96.miyucoルート セーブします。



  きっと……今から俺は、告白される。

  

 ……のか……?



 (いや、まだ、まだわからん! とにかく油断は禁物だ! こんなシチュエーション、リアルじゃ初めてだ……。

 ここから先の会話は慎重にいかないと……っていうか急にハンパない緊張感が襲ってきた……大丈夫か、俺。何か逆に頭が回らねぇ……)



「……私、少し前に初めて……美少女じゃなくて、男の人に興味が出てきたんです。その人は美少女ゲームの動画を配信していて、いつも一生懸命に美少女を追いかけて、精一杯、女の子の事を第一に考えて、落ち込んだり喜んだり、たまにちょっと泣きそうになっていたりして……。この人は本当に美少女が大好きで、尊敬していて、誰よりも美少女の事を大切にしているんだなって伝わってきて……。

 私はその人の動画を観るようになってから、少しずつこの人の事をもっと知りたい、どんな人なんだろうって、日に日にその気持ちが膨らんでいって、いつの間にか、その人の事ばかり考えちゃうようになりました。でも、私はずっと男の人なんて大嫌いだって思っていたので、この気持ちは初め、憧れに似たような感じなのかなって思っていました……。

 

 それでふと、ちょっとしたきっかけでその人に会う事が出来たんです。こんなのってすごい偶然だなって。でも実はそれが既に顔見知りだった人だって知って、その時は、ああ、運命って本当にあるのかな……って思いました。


 でもその人の前ではいっつも私、モジモジしてしまって、だけどゲームや美少女の話になると、逆に周りが見えなくなる位興奮しちゃって、そんな自分がちょっと恥ずかしかったんですけど……その人はそんな私をすんなり受け入れてくれて、ますます私、その人の事が気になってました」



(これ……俺……だよな。

 

 俺の事、言ってるよな……。
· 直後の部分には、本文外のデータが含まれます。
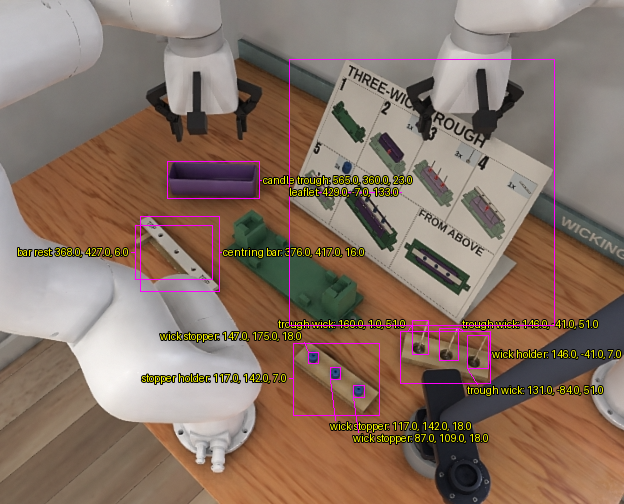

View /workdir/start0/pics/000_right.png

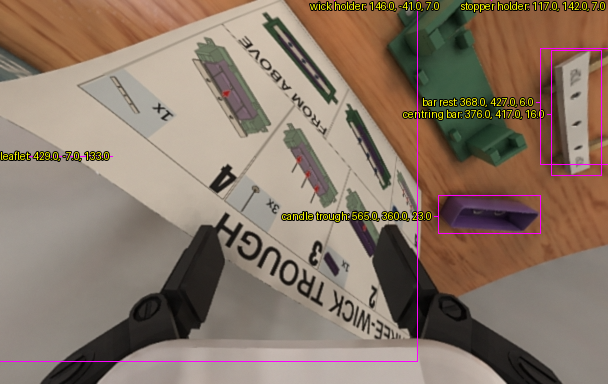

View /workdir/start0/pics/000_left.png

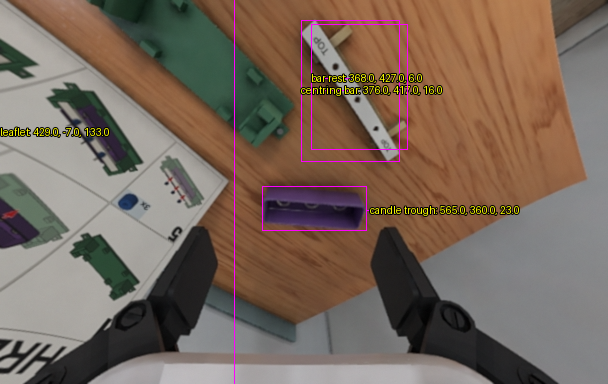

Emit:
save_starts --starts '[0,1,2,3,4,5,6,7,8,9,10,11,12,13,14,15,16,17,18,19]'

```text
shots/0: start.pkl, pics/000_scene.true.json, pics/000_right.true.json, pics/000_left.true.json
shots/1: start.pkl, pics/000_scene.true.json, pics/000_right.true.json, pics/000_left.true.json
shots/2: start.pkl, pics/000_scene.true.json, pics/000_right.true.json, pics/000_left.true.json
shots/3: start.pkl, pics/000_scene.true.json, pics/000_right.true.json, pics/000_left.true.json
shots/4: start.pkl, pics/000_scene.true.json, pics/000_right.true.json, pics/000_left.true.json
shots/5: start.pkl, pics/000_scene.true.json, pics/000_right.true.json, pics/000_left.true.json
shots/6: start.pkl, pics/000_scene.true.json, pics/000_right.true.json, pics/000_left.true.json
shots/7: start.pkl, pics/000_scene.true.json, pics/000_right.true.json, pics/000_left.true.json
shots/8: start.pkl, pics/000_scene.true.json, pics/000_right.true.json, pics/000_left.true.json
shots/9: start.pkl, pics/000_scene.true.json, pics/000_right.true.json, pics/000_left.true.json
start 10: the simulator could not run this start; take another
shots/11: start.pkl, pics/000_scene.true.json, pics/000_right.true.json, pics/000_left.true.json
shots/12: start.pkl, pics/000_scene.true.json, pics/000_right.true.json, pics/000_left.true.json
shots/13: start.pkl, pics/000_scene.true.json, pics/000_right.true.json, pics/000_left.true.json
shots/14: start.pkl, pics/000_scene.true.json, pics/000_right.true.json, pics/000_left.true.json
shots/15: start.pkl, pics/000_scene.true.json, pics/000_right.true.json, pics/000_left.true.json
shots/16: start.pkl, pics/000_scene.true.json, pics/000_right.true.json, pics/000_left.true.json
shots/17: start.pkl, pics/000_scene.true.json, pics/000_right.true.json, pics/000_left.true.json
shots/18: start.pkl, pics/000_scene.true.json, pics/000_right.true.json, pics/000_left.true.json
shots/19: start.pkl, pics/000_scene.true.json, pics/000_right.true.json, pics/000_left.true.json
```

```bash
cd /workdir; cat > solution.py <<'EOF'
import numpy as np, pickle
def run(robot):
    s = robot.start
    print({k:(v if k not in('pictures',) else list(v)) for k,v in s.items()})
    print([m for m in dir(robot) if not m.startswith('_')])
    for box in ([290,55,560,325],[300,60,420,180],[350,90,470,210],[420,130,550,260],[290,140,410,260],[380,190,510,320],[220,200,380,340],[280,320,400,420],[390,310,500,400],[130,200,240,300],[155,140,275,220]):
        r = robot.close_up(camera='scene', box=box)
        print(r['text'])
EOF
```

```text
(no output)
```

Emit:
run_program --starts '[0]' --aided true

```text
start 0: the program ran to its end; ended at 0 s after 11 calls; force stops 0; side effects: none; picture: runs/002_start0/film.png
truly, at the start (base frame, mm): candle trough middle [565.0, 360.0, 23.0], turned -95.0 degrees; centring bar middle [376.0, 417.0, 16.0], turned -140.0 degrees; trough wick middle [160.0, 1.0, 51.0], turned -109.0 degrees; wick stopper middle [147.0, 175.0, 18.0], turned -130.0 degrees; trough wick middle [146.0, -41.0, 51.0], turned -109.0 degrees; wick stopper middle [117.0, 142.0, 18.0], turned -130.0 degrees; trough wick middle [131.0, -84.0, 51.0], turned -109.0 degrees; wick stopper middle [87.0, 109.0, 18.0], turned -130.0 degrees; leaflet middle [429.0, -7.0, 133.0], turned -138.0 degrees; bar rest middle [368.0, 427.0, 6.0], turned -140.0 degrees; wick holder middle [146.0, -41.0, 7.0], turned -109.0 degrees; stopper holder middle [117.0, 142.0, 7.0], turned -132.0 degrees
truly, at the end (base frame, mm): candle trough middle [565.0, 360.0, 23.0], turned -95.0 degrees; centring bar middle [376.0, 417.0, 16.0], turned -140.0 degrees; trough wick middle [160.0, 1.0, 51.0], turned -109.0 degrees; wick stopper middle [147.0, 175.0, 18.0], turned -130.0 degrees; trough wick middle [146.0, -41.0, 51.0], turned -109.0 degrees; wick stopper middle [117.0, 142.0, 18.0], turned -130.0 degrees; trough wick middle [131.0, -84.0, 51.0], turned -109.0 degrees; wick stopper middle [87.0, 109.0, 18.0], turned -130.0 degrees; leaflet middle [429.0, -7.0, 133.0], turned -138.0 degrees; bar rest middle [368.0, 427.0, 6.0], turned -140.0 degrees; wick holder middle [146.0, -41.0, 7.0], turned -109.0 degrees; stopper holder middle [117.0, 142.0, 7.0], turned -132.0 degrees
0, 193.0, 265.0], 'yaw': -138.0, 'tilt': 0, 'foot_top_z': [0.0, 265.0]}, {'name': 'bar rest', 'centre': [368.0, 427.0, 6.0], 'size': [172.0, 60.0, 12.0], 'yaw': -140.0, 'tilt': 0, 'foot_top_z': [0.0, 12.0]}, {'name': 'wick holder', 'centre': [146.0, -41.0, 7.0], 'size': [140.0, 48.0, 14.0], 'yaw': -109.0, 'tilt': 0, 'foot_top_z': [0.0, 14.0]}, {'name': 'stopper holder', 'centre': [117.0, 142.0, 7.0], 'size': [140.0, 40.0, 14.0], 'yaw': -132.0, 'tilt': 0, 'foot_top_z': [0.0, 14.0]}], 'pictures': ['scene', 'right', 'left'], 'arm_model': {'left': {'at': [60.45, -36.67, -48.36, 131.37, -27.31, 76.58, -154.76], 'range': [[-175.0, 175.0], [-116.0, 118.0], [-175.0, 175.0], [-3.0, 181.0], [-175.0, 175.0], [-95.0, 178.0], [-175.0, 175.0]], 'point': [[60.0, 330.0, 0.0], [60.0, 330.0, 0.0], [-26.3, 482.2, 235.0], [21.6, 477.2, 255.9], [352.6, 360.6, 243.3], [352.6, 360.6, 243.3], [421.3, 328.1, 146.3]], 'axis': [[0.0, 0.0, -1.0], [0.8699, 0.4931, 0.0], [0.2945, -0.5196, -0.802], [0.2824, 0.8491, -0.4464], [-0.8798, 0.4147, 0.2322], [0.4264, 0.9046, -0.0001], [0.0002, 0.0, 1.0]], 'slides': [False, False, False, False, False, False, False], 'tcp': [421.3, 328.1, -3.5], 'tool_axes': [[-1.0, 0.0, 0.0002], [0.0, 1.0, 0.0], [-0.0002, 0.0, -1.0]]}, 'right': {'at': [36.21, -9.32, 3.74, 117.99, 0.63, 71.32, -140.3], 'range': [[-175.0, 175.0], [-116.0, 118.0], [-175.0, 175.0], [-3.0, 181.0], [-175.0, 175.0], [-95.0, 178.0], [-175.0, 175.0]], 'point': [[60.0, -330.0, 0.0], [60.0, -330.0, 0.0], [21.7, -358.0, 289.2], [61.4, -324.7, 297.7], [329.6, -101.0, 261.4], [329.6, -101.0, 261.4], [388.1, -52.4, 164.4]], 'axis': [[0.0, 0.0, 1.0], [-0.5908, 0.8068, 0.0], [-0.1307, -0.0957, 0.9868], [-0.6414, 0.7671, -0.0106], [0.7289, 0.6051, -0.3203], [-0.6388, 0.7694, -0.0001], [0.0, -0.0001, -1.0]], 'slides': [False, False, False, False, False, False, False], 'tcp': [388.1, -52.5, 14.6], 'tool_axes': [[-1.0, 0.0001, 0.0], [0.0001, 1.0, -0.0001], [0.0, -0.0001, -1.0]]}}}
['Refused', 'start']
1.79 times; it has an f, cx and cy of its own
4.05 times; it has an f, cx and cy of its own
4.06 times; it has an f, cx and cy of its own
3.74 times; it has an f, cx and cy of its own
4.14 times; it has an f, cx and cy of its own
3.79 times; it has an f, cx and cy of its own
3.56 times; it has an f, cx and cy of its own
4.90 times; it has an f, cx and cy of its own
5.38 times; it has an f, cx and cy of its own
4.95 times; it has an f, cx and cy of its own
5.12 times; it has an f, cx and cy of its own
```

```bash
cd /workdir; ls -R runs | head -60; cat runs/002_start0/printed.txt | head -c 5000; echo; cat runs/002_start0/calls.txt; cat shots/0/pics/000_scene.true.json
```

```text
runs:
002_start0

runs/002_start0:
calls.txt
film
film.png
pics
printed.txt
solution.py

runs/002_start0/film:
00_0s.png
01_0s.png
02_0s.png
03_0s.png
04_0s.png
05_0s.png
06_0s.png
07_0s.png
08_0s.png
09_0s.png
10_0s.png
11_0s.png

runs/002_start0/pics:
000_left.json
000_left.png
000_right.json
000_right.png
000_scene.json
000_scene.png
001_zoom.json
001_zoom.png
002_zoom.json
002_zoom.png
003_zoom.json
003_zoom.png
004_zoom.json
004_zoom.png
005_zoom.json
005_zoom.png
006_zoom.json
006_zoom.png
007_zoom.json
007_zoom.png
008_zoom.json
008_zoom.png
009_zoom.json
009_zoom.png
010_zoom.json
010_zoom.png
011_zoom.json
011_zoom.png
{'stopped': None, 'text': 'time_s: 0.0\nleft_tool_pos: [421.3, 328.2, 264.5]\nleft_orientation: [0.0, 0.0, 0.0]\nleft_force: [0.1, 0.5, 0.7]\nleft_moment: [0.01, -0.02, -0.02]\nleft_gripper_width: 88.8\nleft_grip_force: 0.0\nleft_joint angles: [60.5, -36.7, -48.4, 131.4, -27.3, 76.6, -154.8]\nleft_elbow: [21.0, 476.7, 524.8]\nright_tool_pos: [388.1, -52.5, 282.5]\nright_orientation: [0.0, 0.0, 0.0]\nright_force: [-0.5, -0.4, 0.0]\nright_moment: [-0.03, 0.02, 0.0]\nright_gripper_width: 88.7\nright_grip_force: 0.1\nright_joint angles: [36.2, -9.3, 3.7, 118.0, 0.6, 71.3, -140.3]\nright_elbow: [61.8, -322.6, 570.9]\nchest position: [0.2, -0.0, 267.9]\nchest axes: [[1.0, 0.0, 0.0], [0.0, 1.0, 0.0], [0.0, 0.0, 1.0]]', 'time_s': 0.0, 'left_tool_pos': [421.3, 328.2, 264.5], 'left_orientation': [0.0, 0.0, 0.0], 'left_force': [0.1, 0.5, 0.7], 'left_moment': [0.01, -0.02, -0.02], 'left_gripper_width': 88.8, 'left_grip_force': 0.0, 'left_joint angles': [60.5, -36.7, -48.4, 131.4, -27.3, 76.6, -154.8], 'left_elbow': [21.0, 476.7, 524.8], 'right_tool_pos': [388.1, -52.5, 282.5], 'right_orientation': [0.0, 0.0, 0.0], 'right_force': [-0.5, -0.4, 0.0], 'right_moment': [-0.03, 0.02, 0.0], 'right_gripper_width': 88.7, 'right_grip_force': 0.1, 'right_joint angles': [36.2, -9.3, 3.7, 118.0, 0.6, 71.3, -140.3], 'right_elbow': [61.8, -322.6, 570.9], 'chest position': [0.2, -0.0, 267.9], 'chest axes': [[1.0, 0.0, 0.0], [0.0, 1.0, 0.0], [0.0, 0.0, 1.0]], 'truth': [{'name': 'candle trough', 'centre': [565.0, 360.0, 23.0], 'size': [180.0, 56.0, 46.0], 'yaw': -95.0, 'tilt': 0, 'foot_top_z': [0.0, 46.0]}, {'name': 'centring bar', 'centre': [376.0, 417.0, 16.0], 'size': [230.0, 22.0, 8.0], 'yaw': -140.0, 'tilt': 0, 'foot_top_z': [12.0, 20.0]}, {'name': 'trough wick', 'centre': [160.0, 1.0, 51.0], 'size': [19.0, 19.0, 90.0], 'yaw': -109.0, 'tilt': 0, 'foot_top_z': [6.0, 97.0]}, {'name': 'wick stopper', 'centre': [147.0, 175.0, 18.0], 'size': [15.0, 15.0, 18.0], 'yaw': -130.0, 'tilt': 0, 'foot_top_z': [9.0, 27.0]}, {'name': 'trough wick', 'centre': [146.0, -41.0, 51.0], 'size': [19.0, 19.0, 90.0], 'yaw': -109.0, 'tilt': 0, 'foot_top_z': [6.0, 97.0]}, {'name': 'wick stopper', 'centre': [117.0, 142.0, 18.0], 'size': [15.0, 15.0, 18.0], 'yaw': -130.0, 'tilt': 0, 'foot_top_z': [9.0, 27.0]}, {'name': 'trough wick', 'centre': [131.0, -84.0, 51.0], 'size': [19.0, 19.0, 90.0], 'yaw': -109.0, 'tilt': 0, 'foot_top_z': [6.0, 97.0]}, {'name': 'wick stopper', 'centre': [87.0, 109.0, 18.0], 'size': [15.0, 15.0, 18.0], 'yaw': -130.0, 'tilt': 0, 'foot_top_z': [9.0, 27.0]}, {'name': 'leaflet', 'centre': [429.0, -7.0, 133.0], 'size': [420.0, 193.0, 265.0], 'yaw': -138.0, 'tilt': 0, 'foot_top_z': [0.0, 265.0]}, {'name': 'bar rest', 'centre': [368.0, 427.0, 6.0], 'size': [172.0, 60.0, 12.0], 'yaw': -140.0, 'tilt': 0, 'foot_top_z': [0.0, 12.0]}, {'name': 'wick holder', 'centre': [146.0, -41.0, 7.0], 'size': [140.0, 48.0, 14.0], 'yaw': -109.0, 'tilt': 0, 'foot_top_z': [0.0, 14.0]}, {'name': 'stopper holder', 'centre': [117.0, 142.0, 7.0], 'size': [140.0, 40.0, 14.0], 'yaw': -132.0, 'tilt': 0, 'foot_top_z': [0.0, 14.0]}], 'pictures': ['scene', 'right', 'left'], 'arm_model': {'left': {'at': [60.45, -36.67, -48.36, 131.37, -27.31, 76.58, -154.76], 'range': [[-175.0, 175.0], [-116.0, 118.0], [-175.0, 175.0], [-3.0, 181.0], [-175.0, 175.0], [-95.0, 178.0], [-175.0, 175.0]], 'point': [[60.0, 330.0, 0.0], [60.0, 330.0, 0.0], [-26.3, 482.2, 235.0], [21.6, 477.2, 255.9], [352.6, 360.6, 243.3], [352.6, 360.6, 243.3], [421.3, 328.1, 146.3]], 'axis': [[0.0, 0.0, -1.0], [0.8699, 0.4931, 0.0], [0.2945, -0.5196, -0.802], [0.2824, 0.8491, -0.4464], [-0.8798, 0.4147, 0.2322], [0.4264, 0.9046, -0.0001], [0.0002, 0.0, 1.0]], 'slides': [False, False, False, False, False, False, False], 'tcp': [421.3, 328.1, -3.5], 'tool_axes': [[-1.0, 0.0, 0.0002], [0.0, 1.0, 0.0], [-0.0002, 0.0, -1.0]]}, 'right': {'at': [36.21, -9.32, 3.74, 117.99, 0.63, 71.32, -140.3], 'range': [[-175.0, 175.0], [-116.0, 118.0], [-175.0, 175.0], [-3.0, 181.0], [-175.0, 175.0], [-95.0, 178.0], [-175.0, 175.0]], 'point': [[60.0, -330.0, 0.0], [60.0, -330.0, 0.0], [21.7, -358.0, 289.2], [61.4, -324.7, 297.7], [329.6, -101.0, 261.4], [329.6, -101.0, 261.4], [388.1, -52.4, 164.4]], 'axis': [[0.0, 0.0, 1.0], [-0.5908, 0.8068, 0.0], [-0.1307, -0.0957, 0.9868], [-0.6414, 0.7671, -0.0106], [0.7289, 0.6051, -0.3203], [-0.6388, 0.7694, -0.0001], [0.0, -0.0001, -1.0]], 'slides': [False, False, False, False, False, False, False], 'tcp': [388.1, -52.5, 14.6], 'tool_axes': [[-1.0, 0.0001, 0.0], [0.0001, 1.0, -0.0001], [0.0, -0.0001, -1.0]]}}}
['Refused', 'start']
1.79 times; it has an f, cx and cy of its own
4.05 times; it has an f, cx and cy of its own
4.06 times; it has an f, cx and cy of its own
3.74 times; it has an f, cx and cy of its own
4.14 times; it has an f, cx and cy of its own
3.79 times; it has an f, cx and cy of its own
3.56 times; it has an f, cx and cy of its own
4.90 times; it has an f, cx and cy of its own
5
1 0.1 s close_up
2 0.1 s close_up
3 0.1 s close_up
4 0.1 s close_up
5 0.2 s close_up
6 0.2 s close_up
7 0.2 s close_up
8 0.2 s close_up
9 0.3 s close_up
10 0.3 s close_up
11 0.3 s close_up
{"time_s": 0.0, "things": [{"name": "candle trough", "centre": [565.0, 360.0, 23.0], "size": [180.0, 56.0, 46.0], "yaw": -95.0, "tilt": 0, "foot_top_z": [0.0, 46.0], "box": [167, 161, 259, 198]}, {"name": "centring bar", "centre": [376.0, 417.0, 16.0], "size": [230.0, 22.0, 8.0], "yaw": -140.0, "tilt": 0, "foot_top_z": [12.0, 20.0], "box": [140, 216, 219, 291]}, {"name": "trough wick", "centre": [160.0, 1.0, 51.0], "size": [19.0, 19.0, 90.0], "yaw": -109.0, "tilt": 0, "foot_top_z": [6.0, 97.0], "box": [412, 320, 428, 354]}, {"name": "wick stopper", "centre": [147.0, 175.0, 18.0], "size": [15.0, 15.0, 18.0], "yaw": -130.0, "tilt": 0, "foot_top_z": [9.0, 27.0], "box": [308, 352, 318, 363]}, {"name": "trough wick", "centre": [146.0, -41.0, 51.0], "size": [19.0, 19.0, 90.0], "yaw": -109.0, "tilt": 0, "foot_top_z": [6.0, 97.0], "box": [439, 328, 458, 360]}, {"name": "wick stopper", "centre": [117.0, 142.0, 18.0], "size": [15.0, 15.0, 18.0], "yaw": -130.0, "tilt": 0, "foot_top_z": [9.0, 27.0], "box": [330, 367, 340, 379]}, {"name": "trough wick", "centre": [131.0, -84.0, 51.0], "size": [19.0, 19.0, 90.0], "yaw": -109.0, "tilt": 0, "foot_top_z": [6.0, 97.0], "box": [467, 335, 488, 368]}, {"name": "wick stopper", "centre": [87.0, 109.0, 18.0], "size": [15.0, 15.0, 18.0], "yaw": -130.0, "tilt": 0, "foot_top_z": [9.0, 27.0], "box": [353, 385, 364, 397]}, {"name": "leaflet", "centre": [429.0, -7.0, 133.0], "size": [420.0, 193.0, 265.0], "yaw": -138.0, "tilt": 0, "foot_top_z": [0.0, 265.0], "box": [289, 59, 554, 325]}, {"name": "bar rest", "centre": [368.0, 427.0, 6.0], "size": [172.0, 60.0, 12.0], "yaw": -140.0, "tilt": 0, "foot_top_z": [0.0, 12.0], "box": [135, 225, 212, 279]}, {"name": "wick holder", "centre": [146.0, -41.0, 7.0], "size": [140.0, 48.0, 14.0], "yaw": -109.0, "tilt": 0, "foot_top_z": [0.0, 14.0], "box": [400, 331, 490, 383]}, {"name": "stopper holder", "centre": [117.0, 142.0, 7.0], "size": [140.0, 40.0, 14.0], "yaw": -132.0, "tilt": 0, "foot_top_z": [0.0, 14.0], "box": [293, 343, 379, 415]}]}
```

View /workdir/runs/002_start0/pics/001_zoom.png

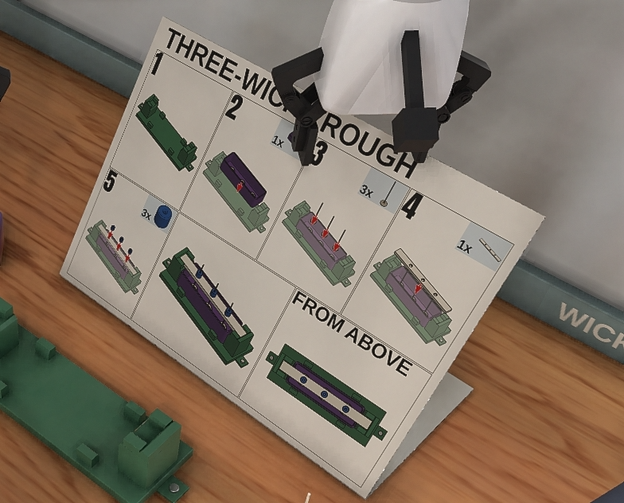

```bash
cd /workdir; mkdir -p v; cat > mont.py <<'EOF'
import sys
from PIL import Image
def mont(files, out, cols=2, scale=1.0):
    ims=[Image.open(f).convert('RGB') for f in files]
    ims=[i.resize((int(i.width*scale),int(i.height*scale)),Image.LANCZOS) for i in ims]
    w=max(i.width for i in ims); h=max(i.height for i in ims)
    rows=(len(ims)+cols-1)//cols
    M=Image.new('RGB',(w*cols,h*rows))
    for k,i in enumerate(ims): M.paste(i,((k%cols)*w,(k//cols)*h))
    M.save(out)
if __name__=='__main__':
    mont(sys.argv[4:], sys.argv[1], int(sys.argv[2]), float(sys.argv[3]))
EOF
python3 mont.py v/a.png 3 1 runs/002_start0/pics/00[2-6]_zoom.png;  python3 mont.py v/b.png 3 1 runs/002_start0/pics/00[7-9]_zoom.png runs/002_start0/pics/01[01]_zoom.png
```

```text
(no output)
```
どう考えても俺と美優ちゃんしかわからない話しになってる気が……。

 しかも美優ちゃん、何か吹っ切れてないか? いつものしどろもどろな感じがないぞ……)



「……こんな私でも、そんな素敵な人に出会えたのは、きっと運命なんだって。ずっと憧れてた人が実は身近にいた人だったなんて。しかも私の事をちゃんと見てくれてて……。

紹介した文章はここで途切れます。